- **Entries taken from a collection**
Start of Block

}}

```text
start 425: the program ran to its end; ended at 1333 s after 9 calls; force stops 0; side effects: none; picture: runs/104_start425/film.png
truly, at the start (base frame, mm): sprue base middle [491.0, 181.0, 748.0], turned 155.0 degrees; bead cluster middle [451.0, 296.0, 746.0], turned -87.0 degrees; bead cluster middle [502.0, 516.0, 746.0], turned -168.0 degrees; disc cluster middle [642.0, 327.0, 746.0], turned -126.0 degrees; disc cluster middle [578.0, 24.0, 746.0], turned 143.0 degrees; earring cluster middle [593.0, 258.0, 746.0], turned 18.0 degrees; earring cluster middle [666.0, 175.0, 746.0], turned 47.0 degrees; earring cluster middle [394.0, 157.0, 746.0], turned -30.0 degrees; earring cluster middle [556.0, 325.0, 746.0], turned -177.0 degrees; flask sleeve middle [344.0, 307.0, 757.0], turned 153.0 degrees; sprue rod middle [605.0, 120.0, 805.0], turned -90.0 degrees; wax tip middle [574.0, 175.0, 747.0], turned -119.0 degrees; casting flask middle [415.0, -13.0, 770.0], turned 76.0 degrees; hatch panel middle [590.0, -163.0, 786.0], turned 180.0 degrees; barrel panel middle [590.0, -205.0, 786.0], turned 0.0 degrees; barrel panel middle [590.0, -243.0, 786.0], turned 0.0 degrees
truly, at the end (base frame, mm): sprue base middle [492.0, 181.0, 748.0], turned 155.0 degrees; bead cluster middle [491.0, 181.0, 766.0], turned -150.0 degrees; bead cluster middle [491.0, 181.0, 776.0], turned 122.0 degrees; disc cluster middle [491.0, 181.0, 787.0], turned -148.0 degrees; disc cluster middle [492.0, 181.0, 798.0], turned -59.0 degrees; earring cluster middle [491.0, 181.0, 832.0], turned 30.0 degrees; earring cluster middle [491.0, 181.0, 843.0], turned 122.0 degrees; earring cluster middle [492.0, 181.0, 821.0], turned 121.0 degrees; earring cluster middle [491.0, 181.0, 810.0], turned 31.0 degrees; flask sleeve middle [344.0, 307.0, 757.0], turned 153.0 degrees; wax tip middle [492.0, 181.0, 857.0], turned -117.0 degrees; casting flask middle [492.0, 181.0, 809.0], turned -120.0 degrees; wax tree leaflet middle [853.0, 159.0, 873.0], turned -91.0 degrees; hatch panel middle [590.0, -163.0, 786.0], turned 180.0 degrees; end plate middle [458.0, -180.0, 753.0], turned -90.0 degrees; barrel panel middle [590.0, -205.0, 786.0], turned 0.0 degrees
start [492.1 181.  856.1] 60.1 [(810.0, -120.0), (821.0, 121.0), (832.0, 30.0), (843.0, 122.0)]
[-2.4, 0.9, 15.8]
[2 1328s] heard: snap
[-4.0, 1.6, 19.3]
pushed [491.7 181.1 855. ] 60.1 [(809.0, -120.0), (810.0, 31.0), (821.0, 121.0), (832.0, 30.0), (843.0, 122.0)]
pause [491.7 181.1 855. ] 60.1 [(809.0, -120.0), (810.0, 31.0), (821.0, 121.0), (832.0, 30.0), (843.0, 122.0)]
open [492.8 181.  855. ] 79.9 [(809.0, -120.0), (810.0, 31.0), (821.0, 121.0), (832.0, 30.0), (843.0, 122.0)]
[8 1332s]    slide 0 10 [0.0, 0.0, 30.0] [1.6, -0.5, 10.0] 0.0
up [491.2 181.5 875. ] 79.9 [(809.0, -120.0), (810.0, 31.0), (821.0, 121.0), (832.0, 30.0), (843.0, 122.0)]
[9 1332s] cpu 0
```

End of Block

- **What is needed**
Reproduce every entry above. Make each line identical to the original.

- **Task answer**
}}

```text
start 425: the program ran to its end; ended at 1333 s after 9 calls; force stops 0; side effects: none; picture: runs/104_start425/film.png
truly, at the start (base frame, mm): sprue base middle [491.0, 181.0, 748.0], turned 155.0 degrees; bead cluster middle [451.0, 296.0, 746.0], turned -87.0 degrees; bead cluster middle [502.0, 516.0, 746.0], turned -168.0 degrees; disc cluster middle [642.0, 327.0, 746.0], turned -126.0 degrees; disc cluster middle [578.0, 24.0, 746.0], turned 143.0 degrees; earring cluster middle [593.0, 258.0, 746.0], turned 18.0 degrees; earring cluster middle [666.0, 175.0, 746.0], turned 47.0 degrees; earring cluster middle [394.0, 157.0, 746.0], turned -30.0 degrees; earring cluster middle [556.0, 325.0, 746.0], turned -177.0 degrees; flask sleeve middle [344.0, 307.0, 757.0], turned 153.0 degrees; sprue rod middle [605.0, 120.0, 805.0], turned -90.0 degrees; wax tip middle [574.0, 175.0, 747.0], turned -119.0 degrees; casting flask middle [415.0, -13.0, 770.0], turned 76.0 degrees; hatch panel middle [590.0, -163.0, 786.0], turned 180.0 degrees; barrel panel middle [590.0, -205.0, 786.0], turned 0.0 degrees; barrel panel middle [590.0, -243.0, 786.0], turned 0.0 degrees
truly, at the end (base frame, mm): sprue base middle [492.0, 181.0, 748.0], turned 155.0 degrees; bead cluster middle [491.0, 181.0, 766.0], turned -150.0 degrees; bead cluster middle [491.0, 181.0, 776.0], turned 122.0 degrees; disc cluster middle [491.0, 181.0, 787.0], turned -148.0 degrees; disc cluster middle [492.0, 181.0, 798.0], turned -59.0 degrees; earring cluster middle [491.0, 181.0, 832.0], turned 30.0 degrees; earring cluster middle [491.0, 181.0, 843.0], turned 122.0 degrees; earring cluster middle [492.0, 181.0, 821.0], turned 121.0 degrees; earring cluster middle [491.0, 181.0, 810.0], turned 31.0 degrees; flask sleeve middle [344.0, 307.0, 757.0], turned 153.0 degrees; wax tip middle [492.0, 181.0, 857.0], turned -117.0 degrees; casting flask middle [492.0, 181.0, 809.0], turned -120.0 degrees; wax tree leaflet middle [853.0, 159.0, 873.0], turned -91.0 degrees; hatch panel middle [590.0, -163.0, 786.0], turned 180.0 degrees; end plate middle [458.0, -180.0, 753.0], turned -90.0 degrees; barrel panel middle [590.0, -205.0, 786.0], turned 0.0 degrees
start [492.1 181.  856.1] 60.1 [(810.0, -120.0), (821.0, 121.0), (832.0, 30.0), (843.0, 122.0)]
[-2.4, 0.9, 15.8]
[2 1328s] heard: snap
[-4.0, 1.6, 19.3]
pushed [491.7 181.1 855. ] 60.1 [(809.0, -120.0), (810.0, 31.0), (821.0, 121.0), (832.0, 30.0), (843.0, 122.0)]
pause [491.7 181.1 855. ] 60.1 [(809.0, -120.0), (810.0, 31.0), (821.0, 121.0), (832.0, 30.0), (843.0, 122.0)]
open [492.8 181.  855. ] 79.9 [(809.0, -120.0), (810.0, 31.0), (821.0, 121.0), (832.0, 30.0), (843.0, 122.0)]
[8 1332s]    slide 0 10 [0.0, 0.0, 30.0] [1.6, -0.5, 10.0] 0.0
up [491.2 181.5 875. ] 79.9 [(809.0, -120.0), (810.0, 31.0), (821.0, 121.0), (832.0, 30.0), (843.0, 122.0)]
[9 1332s] cpu 0
```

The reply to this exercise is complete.